Monday 10 October 2011

Insecurities and Emotional Battles

Callum is having a bit of a hard time settling in to nursery. As is common, he plays when he is there but he really doesn’t want to go.

This morning was particularly tough. We started walking and talking about nursery and he said “I don’t want to go, I don’t like it” but I said he would have fun and play with lots of friends etc. Then when we got to the road that leads to his nursery road he stopped and wouldn’t go up it. He was saying “No, I want to go that way” wanting to continue on the road we were on. I had to pick him up and carry him there. He cuddled into me and made little whinnying noises. I took him in to breakfast and he held on tight to my hand not wanting me to go. I’m pretty sure as soon as I left the room he was better – one of the nursery carers sat next to him and started talking to him about his monkey (a stuffed toy monkey he took with him not anything weird!!!)

I start talking about nursery the day before he goes so he can prepare himself and on the morning I keep saying how long he’ll go for and when I will be there to pick him up. I’m trying to have something nice for him when I pick him up – either a little present or treat of some sort. On days (like today) when he is only there for half a day I ask him what he wants to do in the afternoon and we do something fun.

I am pretty sure its because he is only there 1.5 days – I remember when he was going to his previous nursery in Godalming for 1 day a week he never really settled until he went there full time. However, we can’t afford to send him there full time at the moment while I’m out of work. The days are split with the half day on Monday and the full day on Friday so I might ask to see if we can move the half day to be next to the full day.

The reason I am finding it so hard, despite my logical brain telling me as soon as I leave and the door closes behind me, he is happy as a sandboy and will be just fine, is because my emotional brain remembers when I was a 7/8 year old child. I wont go into detail but I was bullied by my cousin. My family used to be really close and pretty much every Friday was spent at my aunt & uncles (or so it felt to the younger me). My parents would stay there late and they would put me to bed there either on one of my cousin’s bedroom floor on a temporary bed or on the sofa in the lounge. What they didn’t know was my cousin was bullying me and so when I used to beg and plead that they didn’t leave me there when they left (to pick me up in the morning not because they didn’t want me any more I hastened to add!!), I really did mean it, I was petrified of waking up the next day in the same house. Often when I was asked if I ‘wanted’ to stay, my cousin used to hide around the corner and make me say yes when I soooooo didn’t want to. Anyway, like I said, that’s a different story and not one I’m going to go into but I said to myself as I grew up, I would listen to my child if s/he pleaded with me not to leave him/her somewhere. My parents trusted my cousin and they had no reason to fear something untoward was going on and just thought I was being silly and were sure I was having lots of fun. How were they to know?

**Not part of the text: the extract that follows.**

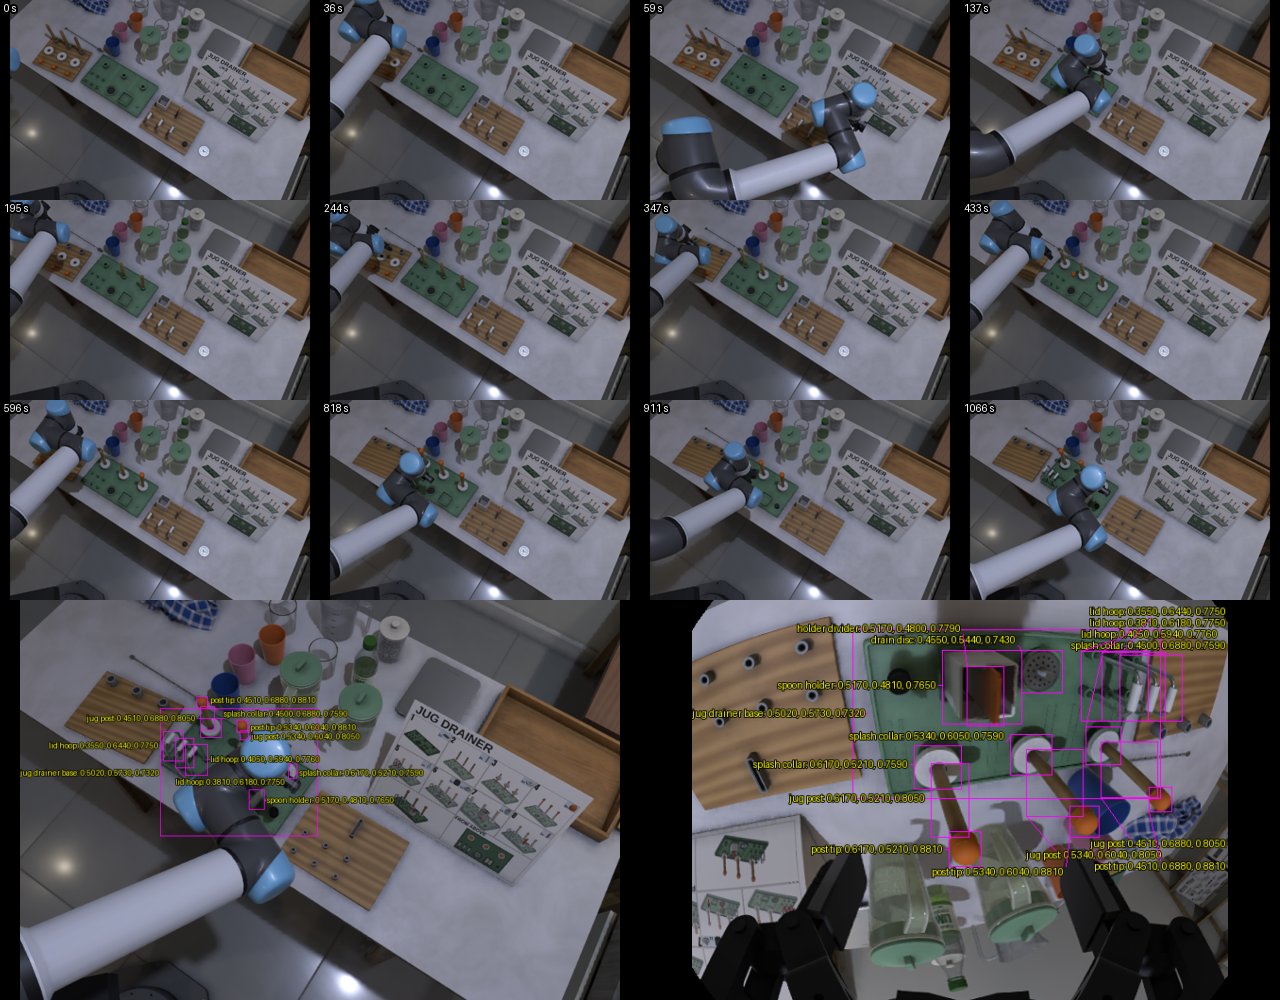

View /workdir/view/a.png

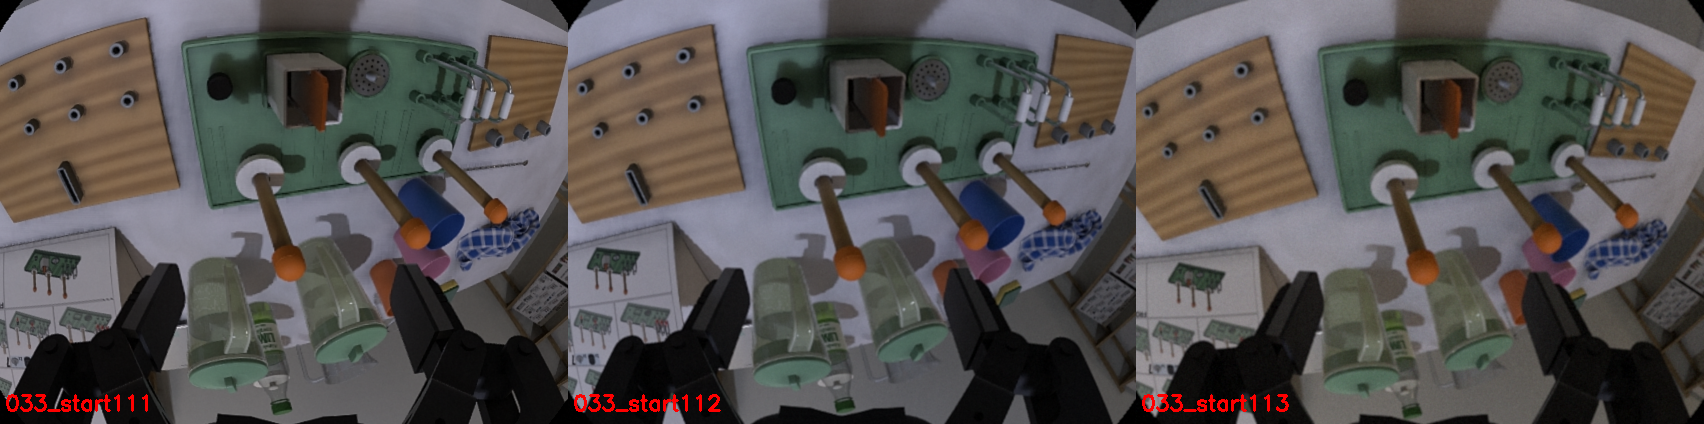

Anyway, I picked up Callum after lunch today and I always take the chance when I first arrive to spy on him and, sure enough, he was happily playing. He gave me a big hug and then didn’t stop rabbiting to me. I asked him if he enjoyed nursery today and had fun to which he said a believable yes. I asked him if he wanted to go back to nursery on Friday and, once again, he said yes. So this has helped and reassured me that the morning faffing is just a little bit of insecurity and, naturally ;o), he’d just rather his Mummy got to enjoy his day at nursery with him!